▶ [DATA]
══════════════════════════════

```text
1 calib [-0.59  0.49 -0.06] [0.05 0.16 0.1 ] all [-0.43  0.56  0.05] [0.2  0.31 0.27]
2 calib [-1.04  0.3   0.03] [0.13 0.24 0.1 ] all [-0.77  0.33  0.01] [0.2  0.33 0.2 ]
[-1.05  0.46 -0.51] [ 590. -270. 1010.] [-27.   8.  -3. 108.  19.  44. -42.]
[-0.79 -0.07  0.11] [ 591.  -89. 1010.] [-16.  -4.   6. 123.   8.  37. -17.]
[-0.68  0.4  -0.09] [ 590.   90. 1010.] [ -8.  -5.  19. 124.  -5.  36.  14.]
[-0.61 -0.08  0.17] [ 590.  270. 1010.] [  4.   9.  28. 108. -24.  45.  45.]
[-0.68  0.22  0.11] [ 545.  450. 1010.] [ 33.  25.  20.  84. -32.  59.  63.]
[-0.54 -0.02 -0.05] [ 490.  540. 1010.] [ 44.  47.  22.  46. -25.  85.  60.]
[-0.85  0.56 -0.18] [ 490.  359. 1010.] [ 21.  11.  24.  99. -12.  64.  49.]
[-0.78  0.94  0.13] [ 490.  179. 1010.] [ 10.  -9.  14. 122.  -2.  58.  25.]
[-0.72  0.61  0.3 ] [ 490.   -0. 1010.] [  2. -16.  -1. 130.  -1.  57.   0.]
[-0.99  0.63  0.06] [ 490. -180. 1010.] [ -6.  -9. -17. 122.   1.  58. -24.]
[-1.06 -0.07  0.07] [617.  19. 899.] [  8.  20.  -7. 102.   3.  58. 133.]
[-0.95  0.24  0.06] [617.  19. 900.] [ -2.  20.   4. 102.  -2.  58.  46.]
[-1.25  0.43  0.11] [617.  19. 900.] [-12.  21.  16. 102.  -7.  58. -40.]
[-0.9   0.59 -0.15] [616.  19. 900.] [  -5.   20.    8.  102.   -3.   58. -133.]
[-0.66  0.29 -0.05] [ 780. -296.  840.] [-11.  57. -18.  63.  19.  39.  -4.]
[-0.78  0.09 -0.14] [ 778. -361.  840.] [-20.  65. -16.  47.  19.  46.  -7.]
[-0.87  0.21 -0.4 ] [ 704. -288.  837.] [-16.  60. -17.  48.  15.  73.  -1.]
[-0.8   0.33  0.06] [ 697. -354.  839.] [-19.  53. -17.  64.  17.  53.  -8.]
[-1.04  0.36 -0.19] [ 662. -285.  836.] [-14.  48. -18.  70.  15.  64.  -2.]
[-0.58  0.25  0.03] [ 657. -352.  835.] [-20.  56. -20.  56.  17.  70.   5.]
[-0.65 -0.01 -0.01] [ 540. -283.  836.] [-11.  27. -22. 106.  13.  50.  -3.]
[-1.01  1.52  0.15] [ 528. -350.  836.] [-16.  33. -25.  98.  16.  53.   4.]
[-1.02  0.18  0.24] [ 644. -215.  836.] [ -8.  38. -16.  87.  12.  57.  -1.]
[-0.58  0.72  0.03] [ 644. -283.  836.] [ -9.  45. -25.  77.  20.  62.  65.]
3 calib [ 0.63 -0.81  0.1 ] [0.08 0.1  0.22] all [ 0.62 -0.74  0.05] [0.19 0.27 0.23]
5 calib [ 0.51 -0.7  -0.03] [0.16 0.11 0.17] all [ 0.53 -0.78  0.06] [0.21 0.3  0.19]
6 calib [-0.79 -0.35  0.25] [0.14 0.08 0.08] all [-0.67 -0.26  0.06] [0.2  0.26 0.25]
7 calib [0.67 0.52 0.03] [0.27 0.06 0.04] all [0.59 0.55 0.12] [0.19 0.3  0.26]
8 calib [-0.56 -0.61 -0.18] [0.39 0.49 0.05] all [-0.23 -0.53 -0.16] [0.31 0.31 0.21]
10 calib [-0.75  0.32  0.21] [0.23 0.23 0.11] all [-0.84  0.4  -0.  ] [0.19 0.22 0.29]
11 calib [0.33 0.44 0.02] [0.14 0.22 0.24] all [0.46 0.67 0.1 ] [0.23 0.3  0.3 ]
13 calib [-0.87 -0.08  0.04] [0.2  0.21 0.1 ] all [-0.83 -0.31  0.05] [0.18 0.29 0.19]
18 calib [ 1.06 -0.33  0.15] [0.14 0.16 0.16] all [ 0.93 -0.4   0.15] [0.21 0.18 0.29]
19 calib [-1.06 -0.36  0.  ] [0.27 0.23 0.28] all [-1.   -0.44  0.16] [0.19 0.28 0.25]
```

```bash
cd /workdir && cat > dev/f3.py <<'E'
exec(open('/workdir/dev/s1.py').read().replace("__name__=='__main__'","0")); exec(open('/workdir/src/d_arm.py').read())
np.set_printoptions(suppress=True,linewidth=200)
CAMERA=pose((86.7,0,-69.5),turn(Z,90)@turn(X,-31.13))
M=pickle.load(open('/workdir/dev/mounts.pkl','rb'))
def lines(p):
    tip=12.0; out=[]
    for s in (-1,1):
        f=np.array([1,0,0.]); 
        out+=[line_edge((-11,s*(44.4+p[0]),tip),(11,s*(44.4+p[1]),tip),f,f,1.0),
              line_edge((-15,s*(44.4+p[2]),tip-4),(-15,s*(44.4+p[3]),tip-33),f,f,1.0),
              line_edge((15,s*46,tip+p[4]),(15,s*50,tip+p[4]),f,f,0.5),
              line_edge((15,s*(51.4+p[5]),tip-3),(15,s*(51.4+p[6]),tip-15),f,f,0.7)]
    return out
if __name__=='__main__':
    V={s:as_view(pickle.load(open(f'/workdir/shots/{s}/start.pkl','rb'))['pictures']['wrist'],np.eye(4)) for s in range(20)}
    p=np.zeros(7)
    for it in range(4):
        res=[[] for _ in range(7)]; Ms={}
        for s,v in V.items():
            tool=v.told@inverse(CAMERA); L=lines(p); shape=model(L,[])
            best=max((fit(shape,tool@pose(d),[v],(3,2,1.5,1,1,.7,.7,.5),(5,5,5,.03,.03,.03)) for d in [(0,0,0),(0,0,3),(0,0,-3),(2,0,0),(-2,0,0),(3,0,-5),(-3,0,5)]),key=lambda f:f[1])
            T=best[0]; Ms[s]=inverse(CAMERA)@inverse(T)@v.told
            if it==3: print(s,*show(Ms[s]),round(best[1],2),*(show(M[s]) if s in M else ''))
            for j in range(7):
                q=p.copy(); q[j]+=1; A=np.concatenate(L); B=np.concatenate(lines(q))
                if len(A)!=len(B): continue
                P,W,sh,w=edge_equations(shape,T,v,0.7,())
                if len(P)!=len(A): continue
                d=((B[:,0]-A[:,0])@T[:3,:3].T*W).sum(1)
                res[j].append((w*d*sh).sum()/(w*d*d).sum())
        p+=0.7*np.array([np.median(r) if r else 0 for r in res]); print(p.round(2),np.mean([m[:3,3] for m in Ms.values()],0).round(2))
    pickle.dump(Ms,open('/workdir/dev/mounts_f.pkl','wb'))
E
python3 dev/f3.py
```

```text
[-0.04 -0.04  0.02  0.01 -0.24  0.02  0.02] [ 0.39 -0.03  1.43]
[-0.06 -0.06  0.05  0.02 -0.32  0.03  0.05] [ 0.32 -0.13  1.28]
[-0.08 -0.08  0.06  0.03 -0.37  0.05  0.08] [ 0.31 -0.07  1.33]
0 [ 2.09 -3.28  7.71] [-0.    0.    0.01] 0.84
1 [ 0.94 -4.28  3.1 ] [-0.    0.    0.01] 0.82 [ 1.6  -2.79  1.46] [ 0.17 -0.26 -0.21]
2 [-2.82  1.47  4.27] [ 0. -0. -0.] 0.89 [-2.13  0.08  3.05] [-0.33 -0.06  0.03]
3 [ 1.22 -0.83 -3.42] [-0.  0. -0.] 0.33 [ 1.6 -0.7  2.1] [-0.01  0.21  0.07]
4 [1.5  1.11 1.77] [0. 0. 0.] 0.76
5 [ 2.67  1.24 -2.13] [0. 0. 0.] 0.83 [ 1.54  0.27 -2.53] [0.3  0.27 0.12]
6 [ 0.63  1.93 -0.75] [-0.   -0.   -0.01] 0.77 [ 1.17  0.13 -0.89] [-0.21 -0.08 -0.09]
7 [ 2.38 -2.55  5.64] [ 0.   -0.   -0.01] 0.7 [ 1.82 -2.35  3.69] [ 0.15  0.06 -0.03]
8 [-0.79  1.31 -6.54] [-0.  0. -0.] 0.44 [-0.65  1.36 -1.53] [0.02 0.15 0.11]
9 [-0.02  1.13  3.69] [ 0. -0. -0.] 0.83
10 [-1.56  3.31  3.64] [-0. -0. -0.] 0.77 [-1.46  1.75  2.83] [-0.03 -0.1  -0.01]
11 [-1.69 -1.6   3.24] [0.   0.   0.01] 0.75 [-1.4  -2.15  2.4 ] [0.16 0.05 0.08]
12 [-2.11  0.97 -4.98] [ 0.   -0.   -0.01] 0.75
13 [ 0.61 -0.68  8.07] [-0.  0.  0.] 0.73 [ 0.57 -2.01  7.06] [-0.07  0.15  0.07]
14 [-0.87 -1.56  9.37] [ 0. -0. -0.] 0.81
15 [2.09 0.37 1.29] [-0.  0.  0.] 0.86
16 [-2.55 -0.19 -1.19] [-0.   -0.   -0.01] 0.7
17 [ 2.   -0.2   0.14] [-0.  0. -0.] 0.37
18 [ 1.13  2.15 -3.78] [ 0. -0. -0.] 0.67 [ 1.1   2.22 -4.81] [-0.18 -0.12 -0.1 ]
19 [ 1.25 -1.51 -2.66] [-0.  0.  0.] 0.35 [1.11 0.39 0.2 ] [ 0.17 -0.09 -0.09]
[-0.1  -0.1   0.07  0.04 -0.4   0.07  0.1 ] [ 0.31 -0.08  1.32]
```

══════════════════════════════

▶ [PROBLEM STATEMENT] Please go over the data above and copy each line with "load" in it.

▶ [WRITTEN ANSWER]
M=pickle.load(open('/workdir/dev/mounts.pkl','rb'))
    V={s:as_view(pickle.load(open(f'/workdir/shots/{s}/start.pkl','rb'))['pictures']['wrist'],np.eye(4)) for s in range(20)}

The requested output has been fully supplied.